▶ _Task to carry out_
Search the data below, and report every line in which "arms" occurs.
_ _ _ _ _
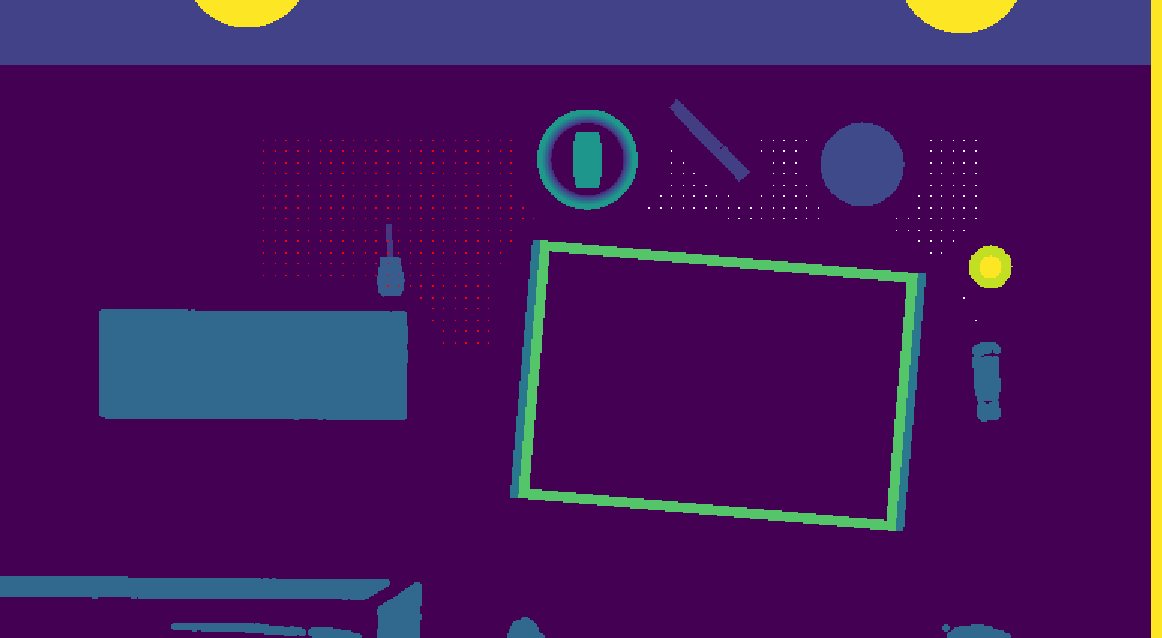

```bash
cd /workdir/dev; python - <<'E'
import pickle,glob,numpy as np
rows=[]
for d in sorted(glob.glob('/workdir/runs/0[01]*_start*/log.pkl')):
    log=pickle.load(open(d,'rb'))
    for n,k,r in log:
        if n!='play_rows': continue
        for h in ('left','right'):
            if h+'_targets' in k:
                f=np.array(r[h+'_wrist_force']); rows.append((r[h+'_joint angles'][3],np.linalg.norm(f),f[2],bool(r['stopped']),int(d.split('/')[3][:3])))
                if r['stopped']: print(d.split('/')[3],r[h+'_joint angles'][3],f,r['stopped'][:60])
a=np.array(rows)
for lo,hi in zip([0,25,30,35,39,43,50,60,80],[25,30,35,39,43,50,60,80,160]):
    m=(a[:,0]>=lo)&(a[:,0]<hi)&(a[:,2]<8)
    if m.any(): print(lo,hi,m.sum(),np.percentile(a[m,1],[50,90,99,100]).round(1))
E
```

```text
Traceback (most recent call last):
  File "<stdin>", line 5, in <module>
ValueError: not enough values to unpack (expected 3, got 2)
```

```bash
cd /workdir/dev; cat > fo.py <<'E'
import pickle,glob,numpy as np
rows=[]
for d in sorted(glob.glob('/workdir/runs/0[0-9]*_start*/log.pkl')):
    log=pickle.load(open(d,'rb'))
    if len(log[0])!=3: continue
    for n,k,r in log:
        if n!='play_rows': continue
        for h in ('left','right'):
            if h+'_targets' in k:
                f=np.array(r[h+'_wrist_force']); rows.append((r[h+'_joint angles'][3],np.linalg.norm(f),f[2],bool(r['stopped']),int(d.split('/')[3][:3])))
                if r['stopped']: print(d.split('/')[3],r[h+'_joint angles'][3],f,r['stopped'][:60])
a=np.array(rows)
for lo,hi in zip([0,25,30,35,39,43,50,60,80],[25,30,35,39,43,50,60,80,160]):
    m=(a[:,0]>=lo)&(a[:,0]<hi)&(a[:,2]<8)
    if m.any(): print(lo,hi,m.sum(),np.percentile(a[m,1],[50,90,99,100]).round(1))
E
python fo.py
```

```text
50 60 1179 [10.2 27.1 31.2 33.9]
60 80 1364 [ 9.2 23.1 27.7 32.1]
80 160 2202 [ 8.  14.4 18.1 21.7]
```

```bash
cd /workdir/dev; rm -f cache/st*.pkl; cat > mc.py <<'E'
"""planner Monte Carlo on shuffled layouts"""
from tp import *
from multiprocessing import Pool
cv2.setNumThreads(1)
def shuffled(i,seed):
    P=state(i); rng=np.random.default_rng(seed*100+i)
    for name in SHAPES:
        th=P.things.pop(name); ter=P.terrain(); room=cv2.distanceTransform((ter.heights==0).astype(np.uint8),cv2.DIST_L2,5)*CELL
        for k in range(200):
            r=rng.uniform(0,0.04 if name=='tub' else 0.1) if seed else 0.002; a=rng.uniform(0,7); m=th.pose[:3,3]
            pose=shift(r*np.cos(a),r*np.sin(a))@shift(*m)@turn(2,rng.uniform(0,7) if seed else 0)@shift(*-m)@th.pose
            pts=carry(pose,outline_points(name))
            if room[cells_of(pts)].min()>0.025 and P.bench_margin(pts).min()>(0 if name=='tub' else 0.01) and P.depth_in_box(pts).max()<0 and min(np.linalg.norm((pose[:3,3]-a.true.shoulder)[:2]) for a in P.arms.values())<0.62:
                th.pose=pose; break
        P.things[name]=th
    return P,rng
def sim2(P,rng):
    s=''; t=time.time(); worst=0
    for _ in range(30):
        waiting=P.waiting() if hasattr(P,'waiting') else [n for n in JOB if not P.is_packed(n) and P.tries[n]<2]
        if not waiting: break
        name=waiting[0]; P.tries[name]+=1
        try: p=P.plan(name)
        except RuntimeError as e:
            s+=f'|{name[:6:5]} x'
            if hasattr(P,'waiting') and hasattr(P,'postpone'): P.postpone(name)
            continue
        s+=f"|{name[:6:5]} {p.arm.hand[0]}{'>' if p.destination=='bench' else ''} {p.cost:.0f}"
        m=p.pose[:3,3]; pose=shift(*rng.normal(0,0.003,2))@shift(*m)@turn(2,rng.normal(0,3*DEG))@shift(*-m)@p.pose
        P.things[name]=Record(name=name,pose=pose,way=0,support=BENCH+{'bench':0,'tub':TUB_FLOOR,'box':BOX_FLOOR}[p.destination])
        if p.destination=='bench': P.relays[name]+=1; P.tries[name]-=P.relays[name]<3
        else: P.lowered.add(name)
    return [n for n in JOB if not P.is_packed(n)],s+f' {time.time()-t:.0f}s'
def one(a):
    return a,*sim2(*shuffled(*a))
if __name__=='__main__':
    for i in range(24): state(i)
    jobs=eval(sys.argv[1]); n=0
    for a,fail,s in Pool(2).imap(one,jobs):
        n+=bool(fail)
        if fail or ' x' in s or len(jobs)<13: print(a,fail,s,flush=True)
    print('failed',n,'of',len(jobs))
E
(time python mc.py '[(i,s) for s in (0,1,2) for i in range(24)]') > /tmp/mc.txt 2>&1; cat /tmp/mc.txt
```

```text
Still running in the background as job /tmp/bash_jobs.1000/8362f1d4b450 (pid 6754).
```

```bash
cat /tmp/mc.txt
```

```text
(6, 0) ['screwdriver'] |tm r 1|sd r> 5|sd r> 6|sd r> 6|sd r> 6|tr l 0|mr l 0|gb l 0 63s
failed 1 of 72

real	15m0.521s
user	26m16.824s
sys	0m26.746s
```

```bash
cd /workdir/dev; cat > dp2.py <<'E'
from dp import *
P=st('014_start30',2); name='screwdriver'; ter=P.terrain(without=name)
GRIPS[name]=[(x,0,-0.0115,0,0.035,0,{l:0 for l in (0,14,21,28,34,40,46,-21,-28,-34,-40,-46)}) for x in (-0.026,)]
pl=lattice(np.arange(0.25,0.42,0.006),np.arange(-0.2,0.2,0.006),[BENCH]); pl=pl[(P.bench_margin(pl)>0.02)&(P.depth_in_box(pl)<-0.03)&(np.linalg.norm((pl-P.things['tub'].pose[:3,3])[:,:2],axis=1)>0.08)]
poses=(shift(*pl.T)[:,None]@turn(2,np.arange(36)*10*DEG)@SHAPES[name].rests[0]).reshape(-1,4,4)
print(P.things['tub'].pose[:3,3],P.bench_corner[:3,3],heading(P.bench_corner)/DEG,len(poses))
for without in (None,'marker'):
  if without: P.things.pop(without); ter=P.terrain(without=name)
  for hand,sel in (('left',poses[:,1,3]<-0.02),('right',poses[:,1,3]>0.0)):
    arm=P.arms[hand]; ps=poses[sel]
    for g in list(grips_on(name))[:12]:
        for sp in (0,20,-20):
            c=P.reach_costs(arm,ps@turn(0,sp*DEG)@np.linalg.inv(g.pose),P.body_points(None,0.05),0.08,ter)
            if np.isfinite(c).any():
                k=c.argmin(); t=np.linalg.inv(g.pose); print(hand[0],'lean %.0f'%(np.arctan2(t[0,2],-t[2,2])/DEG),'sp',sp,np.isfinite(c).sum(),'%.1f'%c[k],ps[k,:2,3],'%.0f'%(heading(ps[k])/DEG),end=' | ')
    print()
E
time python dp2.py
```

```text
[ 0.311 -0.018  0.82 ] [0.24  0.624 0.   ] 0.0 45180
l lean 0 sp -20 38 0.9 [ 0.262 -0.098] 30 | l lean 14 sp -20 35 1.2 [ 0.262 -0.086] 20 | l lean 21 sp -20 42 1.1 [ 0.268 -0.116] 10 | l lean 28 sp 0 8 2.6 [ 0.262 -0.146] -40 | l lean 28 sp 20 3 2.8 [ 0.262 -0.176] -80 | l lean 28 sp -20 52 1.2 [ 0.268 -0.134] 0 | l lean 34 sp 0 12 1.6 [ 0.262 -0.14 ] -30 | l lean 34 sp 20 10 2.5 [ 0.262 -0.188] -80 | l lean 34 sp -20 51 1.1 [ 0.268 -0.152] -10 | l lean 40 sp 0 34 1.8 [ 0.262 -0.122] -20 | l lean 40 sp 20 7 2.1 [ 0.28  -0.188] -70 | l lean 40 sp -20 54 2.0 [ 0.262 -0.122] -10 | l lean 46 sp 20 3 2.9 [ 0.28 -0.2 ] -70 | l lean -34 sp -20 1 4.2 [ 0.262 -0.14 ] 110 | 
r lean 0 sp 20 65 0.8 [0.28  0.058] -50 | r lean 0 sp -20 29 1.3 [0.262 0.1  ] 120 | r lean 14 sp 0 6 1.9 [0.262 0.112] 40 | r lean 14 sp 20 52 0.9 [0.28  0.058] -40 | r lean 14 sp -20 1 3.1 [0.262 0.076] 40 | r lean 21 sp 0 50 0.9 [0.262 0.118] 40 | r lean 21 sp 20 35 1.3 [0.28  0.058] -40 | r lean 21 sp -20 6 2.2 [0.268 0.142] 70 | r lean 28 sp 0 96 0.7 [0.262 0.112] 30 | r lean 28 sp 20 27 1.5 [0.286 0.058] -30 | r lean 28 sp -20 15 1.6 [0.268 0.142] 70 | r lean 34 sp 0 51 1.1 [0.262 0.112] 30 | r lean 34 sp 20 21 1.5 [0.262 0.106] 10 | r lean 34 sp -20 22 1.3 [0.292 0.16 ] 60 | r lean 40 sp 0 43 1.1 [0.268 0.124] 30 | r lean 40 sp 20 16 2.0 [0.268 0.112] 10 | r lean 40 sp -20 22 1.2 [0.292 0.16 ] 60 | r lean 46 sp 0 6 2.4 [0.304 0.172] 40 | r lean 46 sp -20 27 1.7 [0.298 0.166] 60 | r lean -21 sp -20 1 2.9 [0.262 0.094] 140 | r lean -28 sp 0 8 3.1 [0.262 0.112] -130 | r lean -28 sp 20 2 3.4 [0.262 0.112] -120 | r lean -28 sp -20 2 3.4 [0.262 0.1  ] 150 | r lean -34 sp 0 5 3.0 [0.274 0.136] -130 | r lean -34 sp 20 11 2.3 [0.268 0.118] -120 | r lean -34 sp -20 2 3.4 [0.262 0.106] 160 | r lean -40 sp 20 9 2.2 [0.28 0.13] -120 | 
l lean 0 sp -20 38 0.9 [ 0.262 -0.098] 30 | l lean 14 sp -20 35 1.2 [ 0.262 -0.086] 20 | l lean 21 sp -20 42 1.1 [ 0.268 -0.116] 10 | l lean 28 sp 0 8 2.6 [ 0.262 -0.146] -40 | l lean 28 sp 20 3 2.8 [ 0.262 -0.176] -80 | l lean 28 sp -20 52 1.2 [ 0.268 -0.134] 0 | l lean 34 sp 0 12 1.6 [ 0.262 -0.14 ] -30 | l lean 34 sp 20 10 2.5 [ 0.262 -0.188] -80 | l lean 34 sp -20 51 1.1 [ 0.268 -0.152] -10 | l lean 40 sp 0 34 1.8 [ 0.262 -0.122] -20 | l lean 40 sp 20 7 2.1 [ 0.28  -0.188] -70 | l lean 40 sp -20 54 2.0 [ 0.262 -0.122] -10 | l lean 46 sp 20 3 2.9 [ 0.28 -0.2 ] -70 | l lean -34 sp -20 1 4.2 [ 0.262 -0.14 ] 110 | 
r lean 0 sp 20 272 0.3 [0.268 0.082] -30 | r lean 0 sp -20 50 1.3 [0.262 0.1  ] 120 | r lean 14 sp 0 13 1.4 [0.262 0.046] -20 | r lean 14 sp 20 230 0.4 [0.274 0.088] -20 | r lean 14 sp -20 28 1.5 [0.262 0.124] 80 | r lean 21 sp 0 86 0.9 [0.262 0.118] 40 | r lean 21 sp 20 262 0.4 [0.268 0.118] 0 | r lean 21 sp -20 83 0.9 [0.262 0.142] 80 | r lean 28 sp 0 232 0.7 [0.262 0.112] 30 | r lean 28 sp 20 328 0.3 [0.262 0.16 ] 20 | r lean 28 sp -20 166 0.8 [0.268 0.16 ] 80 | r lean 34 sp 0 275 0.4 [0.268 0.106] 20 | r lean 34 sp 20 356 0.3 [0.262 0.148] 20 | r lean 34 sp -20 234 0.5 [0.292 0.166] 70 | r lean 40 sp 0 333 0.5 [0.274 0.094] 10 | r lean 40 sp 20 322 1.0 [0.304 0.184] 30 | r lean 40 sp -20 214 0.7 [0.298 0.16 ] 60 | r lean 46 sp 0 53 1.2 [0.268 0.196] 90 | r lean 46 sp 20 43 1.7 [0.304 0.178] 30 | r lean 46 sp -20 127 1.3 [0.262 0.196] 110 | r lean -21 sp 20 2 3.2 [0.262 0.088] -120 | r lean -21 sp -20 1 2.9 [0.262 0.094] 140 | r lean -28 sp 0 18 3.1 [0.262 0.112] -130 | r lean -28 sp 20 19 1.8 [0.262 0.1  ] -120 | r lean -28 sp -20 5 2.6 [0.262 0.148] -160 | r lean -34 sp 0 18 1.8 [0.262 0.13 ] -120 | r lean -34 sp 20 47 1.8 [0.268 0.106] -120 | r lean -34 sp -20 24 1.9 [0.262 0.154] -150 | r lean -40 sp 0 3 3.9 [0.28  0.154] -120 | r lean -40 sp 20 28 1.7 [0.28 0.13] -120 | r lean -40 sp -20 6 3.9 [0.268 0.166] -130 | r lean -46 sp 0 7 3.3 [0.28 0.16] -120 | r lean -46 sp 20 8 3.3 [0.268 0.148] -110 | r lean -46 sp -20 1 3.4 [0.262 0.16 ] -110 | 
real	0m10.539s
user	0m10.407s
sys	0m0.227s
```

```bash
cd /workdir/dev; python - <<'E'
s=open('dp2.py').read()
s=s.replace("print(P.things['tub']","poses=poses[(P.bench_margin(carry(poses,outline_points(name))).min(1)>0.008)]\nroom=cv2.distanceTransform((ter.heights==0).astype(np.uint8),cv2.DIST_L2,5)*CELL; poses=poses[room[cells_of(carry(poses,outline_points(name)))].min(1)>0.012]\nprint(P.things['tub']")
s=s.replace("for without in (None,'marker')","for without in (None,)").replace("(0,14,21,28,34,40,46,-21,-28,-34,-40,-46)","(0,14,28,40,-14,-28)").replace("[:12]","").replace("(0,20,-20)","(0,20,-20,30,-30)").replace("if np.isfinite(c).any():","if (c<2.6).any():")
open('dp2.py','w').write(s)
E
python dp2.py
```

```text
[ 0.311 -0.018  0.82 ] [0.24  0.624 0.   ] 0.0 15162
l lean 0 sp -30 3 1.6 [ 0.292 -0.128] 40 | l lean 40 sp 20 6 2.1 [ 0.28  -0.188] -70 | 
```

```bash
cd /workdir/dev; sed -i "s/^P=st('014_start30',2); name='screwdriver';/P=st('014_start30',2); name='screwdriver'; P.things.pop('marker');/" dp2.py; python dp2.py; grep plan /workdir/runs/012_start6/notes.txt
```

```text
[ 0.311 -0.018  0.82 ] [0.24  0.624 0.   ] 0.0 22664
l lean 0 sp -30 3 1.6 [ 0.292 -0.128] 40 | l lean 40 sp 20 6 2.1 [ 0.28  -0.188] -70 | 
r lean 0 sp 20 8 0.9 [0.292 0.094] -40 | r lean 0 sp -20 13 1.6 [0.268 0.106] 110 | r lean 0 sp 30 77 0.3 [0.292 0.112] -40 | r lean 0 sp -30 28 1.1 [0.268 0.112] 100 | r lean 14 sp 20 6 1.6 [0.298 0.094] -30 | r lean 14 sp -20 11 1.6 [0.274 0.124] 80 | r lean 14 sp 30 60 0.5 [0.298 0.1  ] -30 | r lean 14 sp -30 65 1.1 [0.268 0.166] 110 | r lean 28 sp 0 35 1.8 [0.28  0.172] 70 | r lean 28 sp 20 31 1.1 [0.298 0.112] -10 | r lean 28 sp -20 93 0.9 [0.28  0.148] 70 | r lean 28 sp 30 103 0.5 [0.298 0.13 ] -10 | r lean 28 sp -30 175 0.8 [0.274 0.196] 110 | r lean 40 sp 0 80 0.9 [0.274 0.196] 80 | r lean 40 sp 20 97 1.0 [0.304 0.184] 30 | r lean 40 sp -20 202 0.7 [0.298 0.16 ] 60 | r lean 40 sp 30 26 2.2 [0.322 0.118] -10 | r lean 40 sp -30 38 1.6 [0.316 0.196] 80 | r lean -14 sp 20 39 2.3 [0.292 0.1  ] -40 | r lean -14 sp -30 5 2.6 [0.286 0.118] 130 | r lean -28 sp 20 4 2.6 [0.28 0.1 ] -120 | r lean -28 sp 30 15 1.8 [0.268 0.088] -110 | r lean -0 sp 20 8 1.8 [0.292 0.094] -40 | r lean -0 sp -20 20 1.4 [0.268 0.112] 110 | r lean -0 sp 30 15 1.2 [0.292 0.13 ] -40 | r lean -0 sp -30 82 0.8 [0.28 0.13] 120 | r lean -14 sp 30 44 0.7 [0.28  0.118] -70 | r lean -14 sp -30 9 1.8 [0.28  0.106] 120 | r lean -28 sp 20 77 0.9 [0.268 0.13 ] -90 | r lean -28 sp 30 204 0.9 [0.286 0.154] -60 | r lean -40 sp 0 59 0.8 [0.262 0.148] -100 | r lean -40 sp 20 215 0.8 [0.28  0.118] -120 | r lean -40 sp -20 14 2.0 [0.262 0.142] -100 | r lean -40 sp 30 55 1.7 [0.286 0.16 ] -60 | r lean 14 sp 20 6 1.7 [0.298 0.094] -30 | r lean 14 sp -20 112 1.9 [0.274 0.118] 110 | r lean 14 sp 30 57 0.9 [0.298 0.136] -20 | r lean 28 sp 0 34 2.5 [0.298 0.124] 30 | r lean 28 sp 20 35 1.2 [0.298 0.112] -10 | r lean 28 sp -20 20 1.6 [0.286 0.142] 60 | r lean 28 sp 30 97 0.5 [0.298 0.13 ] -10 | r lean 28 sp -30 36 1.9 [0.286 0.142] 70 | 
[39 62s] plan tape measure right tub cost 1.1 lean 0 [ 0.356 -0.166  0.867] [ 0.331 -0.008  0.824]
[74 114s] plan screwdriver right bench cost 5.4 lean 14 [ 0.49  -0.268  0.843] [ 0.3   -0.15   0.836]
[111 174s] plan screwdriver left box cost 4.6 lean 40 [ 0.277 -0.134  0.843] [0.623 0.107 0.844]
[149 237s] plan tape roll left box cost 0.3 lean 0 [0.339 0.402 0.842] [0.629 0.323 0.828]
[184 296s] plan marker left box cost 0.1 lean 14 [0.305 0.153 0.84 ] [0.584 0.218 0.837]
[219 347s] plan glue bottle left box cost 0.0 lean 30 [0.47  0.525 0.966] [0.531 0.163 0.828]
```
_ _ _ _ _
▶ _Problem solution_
            if room[cells_of(pts)].min()>0.025 and P.bench_margin(pts).min()>(0 if name=='tub' else 0.01) and P.depth_in_box(pts).max()<0 and min(np.linalg.norm((pose[:3,3]-a.true.shoulder)[:2]) for a in P.arms.values())<0.62:
    arm=P.arms[hand]; ps=poses[sel]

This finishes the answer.